The forest trail had survived worse. Mountain forest snowstorms are often the last vestiges of snow and ice, clinging until deep July. Frozen land. Thawed land. Animal bones litter these parts. Years of shoes, mountain bike tires, paws, and hooves wear their curves into the land's memory.
A few days after the winter inversion lifted, I went for a trail run with the dogs. The familiar firmness of winter dirt was not there. Instead, the ground gave way—straight down, no warning, no slide. Just a sharp crunch, and my feet kept dropping into the ground, like a spoon cracking the top of creme Brule. It was as if the earth had exhaled each time my feet hit the trail.
I adjusted, slowed, and paid attention. The earth could not hold me: crunch, pop, hollow sounds. The ground was lying.
What unsettled me wasn't the sensation itself but how quickly my body lost trust. Muscles tightened. Balance recalibrated. I began walking the way you do on unfamiliar ice, even though there was no ice to see. The ground had changed its rules without telling me, and my body knew it before my mind could catch up.
The rocks on the trail finally stopped me. They had fallen straight down into the trail, leaving behind precise outlines of their negative space. Not scattered, not rolled away—just dropped, straight down. The earth held them, then let them go, just as all lives lived.
Our typical knowledge is
ground = compresses;
ice = shatters.
This was
ground = shatters.
Photos from my personal archive of the Cascade Range: (left) long shot of wintry mountain range; close-up of thawing ground; frozen fog on forest road; night skiing lights on mountain ridgeline.

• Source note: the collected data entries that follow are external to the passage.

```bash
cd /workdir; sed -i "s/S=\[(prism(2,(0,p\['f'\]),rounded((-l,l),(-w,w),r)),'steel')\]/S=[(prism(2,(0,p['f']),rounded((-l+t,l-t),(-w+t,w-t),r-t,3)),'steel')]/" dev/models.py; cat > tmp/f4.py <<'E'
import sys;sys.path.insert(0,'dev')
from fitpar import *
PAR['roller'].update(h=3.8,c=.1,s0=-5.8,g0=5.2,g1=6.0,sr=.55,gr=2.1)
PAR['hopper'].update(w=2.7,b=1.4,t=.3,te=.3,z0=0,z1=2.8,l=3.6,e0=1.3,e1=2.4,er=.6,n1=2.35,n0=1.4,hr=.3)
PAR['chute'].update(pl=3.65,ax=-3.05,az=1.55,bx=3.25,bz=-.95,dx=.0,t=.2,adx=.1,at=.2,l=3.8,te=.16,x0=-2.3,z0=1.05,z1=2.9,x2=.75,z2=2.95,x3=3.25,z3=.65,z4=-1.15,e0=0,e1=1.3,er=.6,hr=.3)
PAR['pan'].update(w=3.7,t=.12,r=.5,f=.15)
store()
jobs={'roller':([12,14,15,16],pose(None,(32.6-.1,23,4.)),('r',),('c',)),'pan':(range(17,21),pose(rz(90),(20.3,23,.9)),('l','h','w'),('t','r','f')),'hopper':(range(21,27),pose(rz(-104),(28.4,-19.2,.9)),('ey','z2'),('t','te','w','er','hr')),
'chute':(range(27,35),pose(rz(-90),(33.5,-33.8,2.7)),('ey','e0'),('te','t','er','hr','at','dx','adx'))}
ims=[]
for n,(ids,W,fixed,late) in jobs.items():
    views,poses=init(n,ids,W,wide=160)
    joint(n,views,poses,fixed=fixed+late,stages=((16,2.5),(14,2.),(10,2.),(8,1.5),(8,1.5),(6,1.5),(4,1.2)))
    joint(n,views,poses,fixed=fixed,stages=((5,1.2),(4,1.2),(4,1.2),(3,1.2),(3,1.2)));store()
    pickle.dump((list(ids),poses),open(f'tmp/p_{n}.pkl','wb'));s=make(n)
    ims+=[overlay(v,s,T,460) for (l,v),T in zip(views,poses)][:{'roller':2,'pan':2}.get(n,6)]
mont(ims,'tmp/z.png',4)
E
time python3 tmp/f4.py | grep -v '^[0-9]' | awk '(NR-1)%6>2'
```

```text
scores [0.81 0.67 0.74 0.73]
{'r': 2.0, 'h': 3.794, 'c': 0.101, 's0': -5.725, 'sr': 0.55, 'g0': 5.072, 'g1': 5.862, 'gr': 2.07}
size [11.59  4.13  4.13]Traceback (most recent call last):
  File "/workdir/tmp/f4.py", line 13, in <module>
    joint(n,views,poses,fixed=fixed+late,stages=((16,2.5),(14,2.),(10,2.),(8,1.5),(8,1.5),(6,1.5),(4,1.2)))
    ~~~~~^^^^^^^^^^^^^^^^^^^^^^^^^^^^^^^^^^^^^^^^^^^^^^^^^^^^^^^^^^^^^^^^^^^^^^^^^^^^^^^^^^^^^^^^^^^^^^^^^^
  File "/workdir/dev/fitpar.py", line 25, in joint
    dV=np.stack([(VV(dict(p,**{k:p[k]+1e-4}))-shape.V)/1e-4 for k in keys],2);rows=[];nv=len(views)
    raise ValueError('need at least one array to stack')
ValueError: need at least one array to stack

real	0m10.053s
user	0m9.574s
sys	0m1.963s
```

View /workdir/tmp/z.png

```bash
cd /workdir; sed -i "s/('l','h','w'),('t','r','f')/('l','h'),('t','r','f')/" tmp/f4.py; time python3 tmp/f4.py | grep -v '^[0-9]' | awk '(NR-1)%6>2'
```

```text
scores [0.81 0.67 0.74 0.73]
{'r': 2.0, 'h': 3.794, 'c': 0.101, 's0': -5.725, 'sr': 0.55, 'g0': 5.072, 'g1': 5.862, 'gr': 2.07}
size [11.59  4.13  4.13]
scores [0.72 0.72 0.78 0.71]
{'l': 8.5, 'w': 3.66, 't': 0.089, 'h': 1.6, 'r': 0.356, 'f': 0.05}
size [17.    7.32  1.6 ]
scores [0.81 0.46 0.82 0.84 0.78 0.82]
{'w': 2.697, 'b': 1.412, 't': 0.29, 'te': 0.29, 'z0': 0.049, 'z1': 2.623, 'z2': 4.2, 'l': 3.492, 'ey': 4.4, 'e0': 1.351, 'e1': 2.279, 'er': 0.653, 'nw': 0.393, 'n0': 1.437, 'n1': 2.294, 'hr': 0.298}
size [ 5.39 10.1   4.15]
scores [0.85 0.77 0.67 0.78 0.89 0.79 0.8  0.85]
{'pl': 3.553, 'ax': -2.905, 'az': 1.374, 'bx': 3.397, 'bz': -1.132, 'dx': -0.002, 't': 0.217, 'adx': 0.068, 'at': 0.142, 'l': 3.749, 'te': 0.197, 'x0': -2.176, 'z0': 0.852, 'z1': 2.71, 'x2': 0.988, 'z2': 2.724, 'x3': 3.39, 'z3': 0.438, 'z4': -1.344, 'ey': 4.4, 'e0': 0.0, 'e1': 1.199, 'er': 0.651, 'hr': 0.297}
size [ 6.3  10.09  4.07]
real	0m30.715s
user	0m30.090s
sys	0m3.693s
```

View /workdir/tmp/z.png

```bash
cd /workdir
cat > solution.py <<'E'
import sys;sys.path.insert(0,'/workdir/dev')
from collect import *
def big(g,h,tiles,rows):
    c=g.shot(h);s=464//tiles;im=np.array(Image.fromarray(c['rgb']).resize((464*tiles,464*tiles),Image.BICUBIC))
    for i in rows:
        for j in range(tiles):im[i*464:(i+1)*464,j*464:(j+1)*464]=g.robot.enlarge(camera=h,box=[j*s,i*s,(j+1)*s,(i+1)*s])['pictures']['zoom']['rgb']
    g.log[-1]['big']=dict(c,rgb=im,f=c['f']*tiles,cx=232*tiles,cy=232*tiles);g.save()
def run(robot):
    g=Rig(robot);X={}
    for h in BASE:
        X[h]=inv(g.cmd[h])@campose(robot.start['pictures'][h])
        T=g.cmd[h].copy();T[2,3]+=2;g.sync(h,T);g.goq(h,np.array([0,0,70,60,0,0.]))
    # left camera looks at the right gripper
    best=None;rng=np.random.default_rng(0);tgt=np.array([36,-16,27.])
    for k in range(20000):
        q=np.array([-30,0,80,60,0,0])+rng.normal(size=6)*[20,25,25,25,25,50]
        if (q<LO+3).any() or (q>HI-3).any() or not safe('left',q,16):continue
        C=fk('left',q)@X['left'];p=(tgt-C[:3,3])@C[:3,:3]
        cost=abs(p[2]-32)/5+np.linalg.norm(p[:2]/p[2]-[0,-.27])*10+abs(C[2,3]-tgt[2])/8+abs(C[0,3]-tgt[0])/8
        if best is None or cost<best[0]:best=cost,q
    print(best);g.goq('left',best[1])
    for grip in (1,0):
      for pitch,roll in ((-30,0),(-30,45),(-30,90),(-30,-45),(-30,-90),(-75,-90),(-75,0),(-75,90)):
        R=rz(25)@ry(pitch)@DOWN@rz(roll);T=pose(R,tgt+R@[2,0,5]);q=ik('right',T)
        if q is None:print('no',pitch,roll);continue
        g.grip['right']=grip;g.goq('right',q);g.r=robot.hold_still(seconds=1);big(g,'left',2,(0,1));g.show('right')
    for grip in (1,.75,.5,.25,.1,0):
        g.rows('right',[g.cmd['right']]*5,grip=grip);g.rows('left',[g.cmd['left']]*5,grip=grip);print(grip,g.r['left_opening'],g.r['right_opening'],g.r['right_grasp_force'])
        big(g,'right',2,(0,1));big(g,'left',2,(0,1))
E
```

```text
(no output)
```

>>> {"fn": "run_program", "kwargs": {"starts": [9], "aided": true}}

Ice formed in the dark. Water migrated upward. Structure rearranged itself while I went on with my days, unaware. Ice had formed not on the surface but inside the soil itself; thin sheets stacked as a quiet architecture (i.e., ice lenses). When the sun returned, it softened only the top layer, leaving a crust-over emptiness. Welcome to a freeze-thaw segregation of soil physics.
My point load was ruining the trail; normally, it's spring, when the land managers advise staying off the trails to prevent destroying surface uniformity. But here I totally ruined it in winter.
I kept thinking about how I trusted the ground when I wasn't next to a slope. How much of my life do I move through it that way, assuming support is inherent rather than conditional? Assuming what holds me up today will hold me tomorrow simply because it always has.
We often think of collapse as something dramatic. Loud. Sudden. But this wasn't that. This was quite weak. A slow exchange of one state for another. A surface that continued to look like itself long after it had lost the ability to bear weight.
The trail will recover. The soil will settle. The ice will disappear completely. From the surface, nothing will mark where the ground once gave up. It won’t remember me, but it will stay with me.